I don’t think a museum trustee has ever done a perp walk for gross negligence, operating in bad faith, reckless indifference to the interests of the museum, or spending funds for purposes well beyond the museum’s mission. That said, the Chinese coronavirus kills, but it also weaves a tangled web of deceits. COVID is forcing everyone to do shady things.

Dollars for no work? Is it negligent for trustees to pay museum staff who can’t do work from home? Pictured: Imitation, 1887, by John Haberle. Oil on canvas. (National Gallery of Art/Open Access)

Museums in California have been closed for a year. Museums in Washington, D.C., Illinois, Massachusetts, Pennsylvania, and in other states and cities have been closed off and on for months. During these lockdowns, most if not all staff have gotten paid. Many, including art handlers, art conservators, and curators, either can’t work from home at all or, practically speaking, can be truly productive for only a few weeks. If trustees are paying staffs that are doing nothing, using tax-exempt, charitable dollars, is this negligence?

I think it is. Museums, for instance, in California, to use an extreme example, should have gone to barebone staffing months ago. Even the Getty, with a $7 billion endowment, is, at the end of the day, a charity. A charity shouldn’t be paying people who aren’t working, however kind that is, though I don’t doubt it’s the humane thing to do in a narrow sense.

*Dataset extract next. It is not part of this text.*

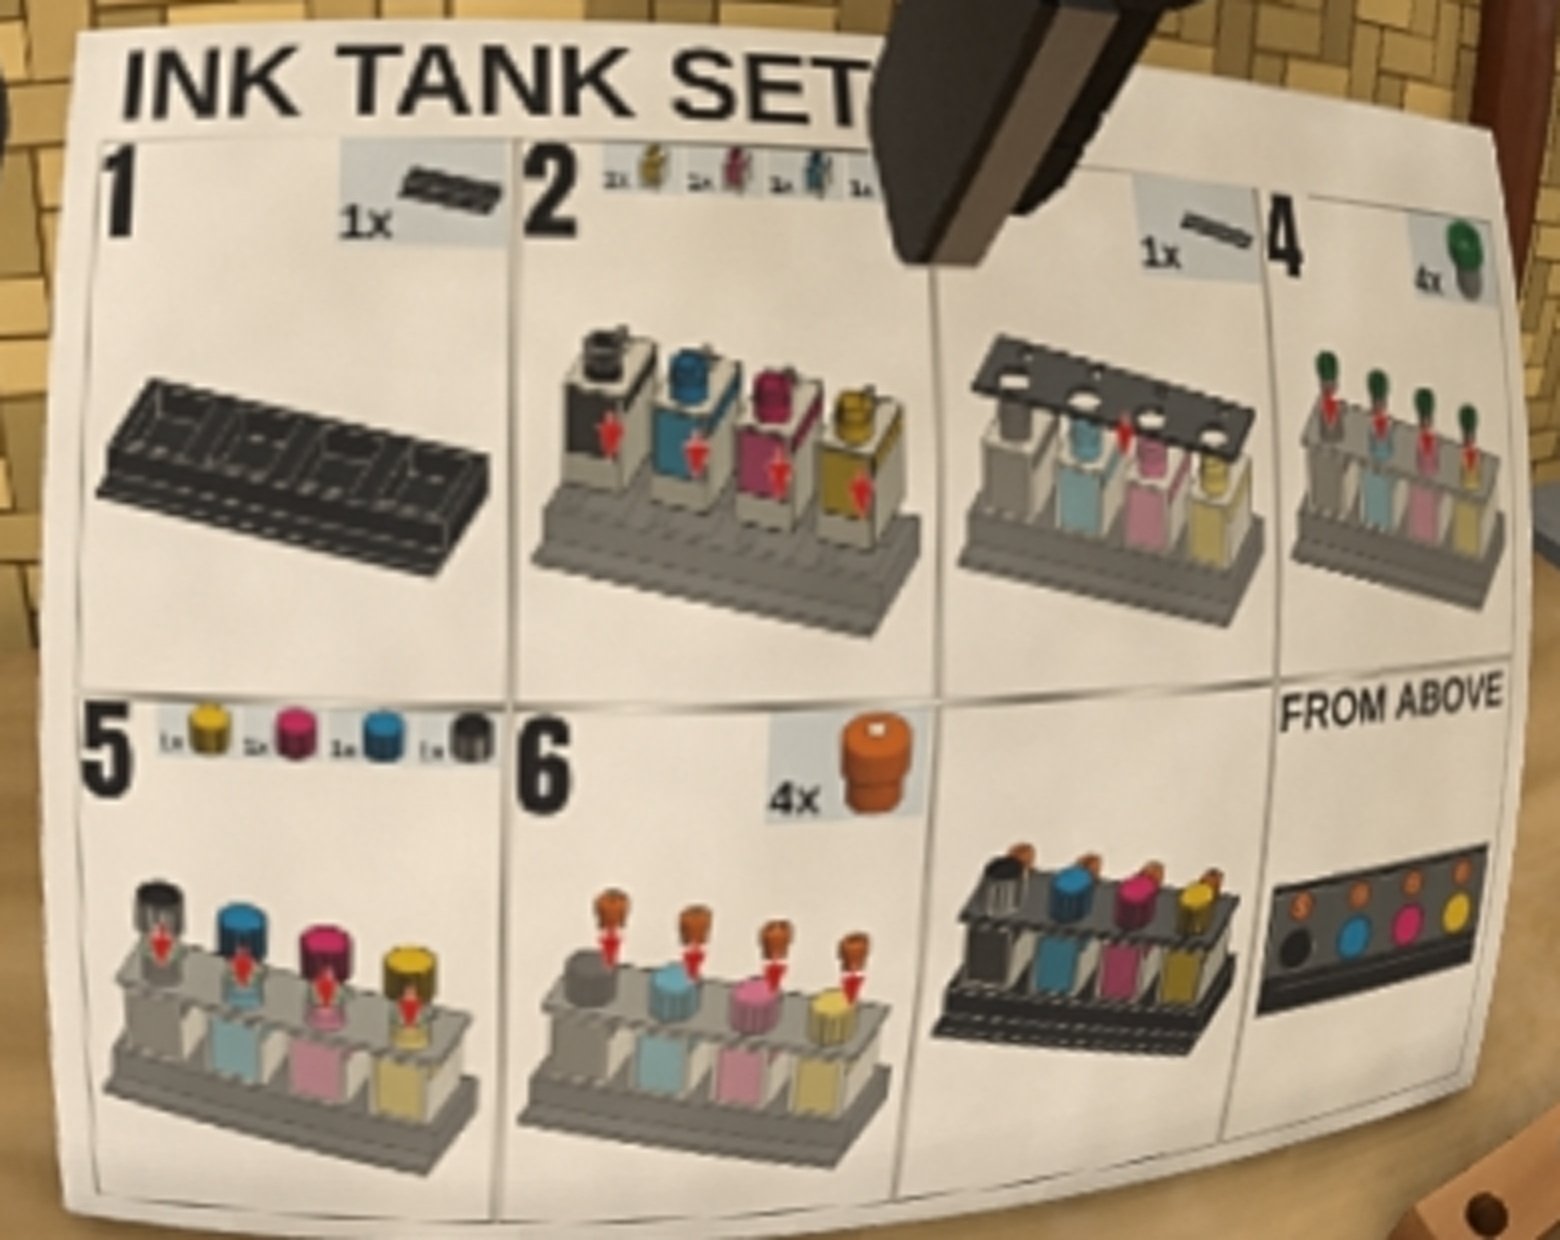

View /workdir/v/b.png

Still, there are hundreds, if not thousands, of arts groups that furloughed all their actors, musicians, and dancers. Millions more worked for small businesses that were forced to close, so they lost their jobs. Museums able to float big payrolls for months while closed obviously aren’t needy, but there are questions that go beyond this, and beyond the injustice of some sectors suffering badly while other sectors suffer not at all.

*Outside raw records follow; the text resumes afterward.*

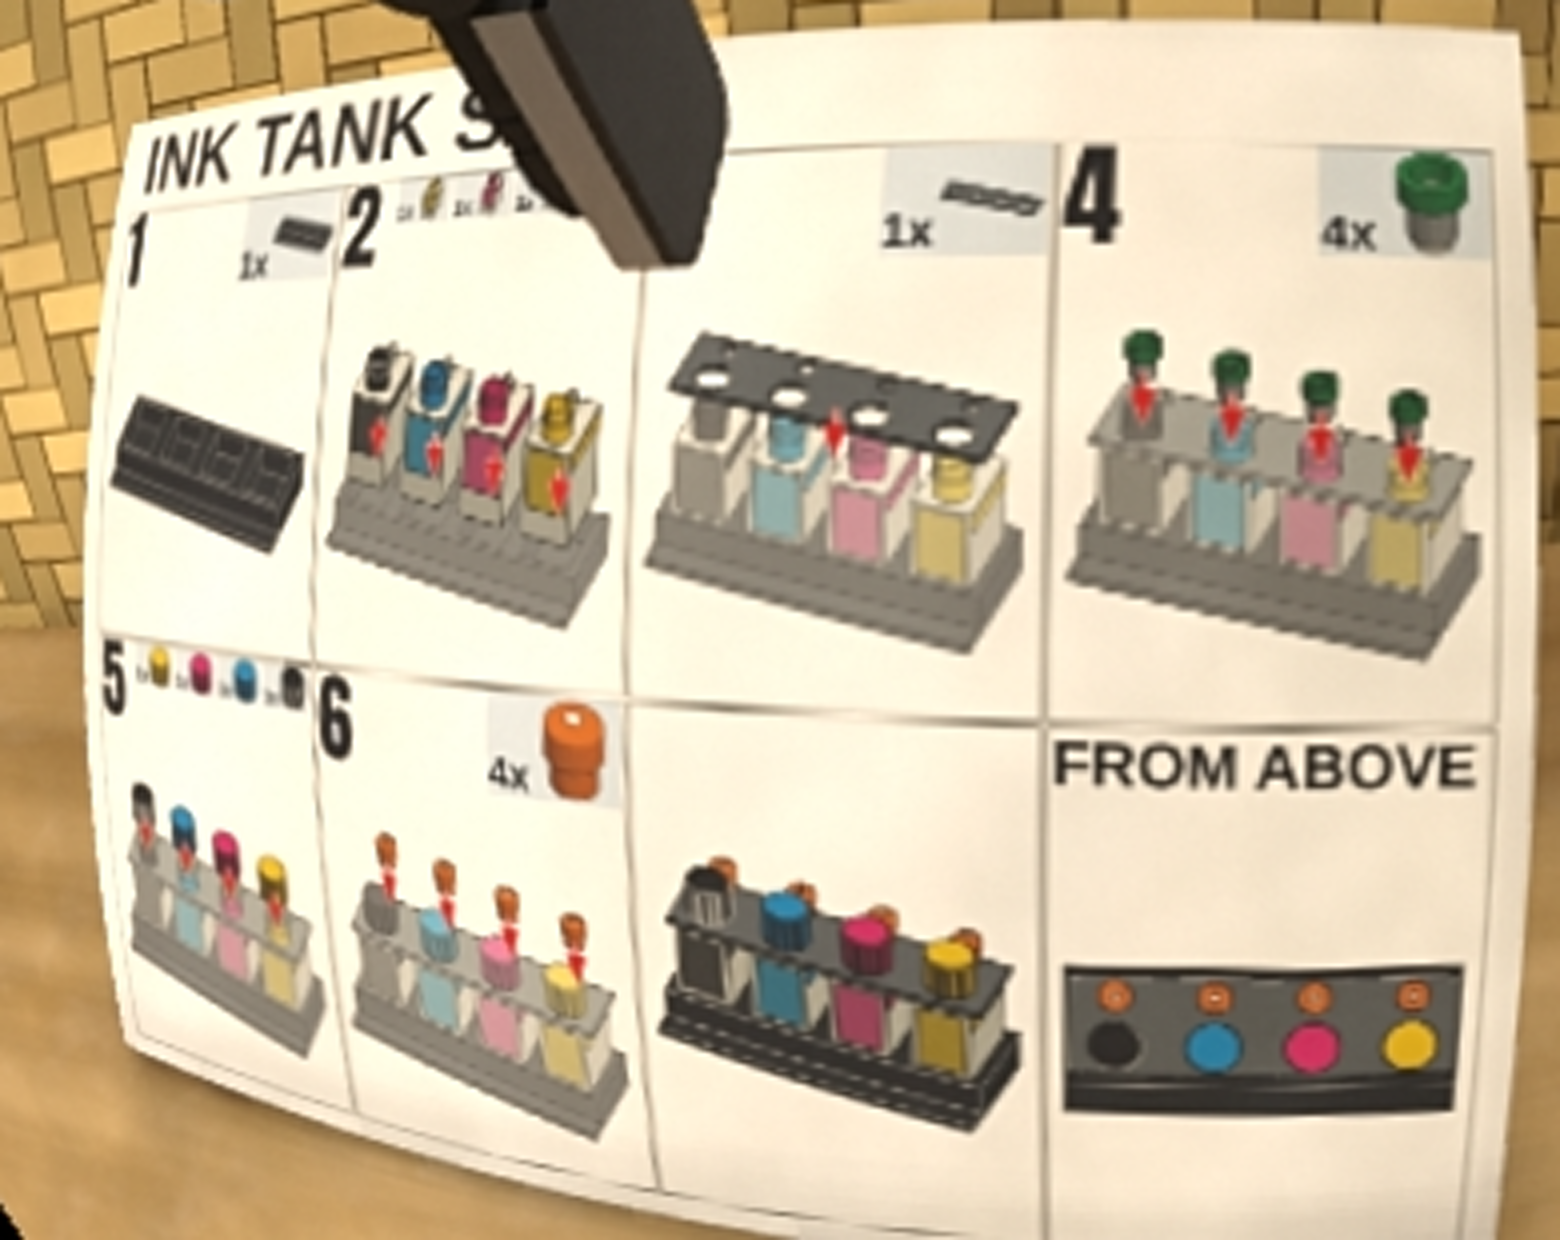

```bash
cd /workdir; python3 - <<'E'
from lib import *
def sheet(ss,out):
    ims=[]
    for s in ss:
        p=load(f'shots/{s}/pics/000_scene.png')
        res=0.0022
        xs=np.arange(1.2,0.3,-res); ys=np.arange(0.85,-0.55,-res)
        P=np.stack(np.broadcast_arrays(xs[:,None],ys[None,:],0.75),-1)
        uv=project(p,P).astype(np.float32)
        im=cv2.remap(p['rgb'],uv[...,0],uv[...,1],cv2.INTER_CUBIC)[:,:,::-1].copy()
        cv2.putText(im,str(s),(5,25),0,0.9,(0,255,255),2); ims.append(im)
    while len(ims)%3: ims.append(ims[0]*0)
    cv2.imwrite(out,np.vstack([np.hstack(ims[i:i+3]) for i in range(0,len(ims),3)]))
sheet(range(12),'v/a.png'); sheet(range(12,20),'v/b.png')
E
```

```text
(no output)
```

The federal government established the Payroll Protection Plan and enhanced unemployment benefits to deal with COVID layoffs. If a charity has no productive work for staff because of coronavirus lockdowns, then the charity has a dilemma. It can’t ethically pay people for doing nothing or for keeping them on retainer or on call. The solution to this dilemma is the federal and state unemployment system. That means big layoffs, as horrifying as this is, but charitable dollars can be spent only for a charity’s work. If the government safety nets like the PPP program aren’t there any longer, the museums need to take that up with their congressional representatives and senators.

Charities like museums that continue to pay staff full-time salaries for vastly reduced productively are helping government hide the cost of the COVID lockdowns — the worst case of government malfeasance in the history of the country. I’m not ideological, and this sounds as if I’m picking ideology over on-the-ground practicalities. I simply believe that trustees need to ask unpleasant questions and plumb the happy talk they’ll likely get from directors on just how feasible it is for most museum staff to “work from home.” Before museums raid their collections to pay for COVID façades and pretenses, trustees need to ensure that charitable money is spent for work that’s actually happening and advancing the museum’s mission.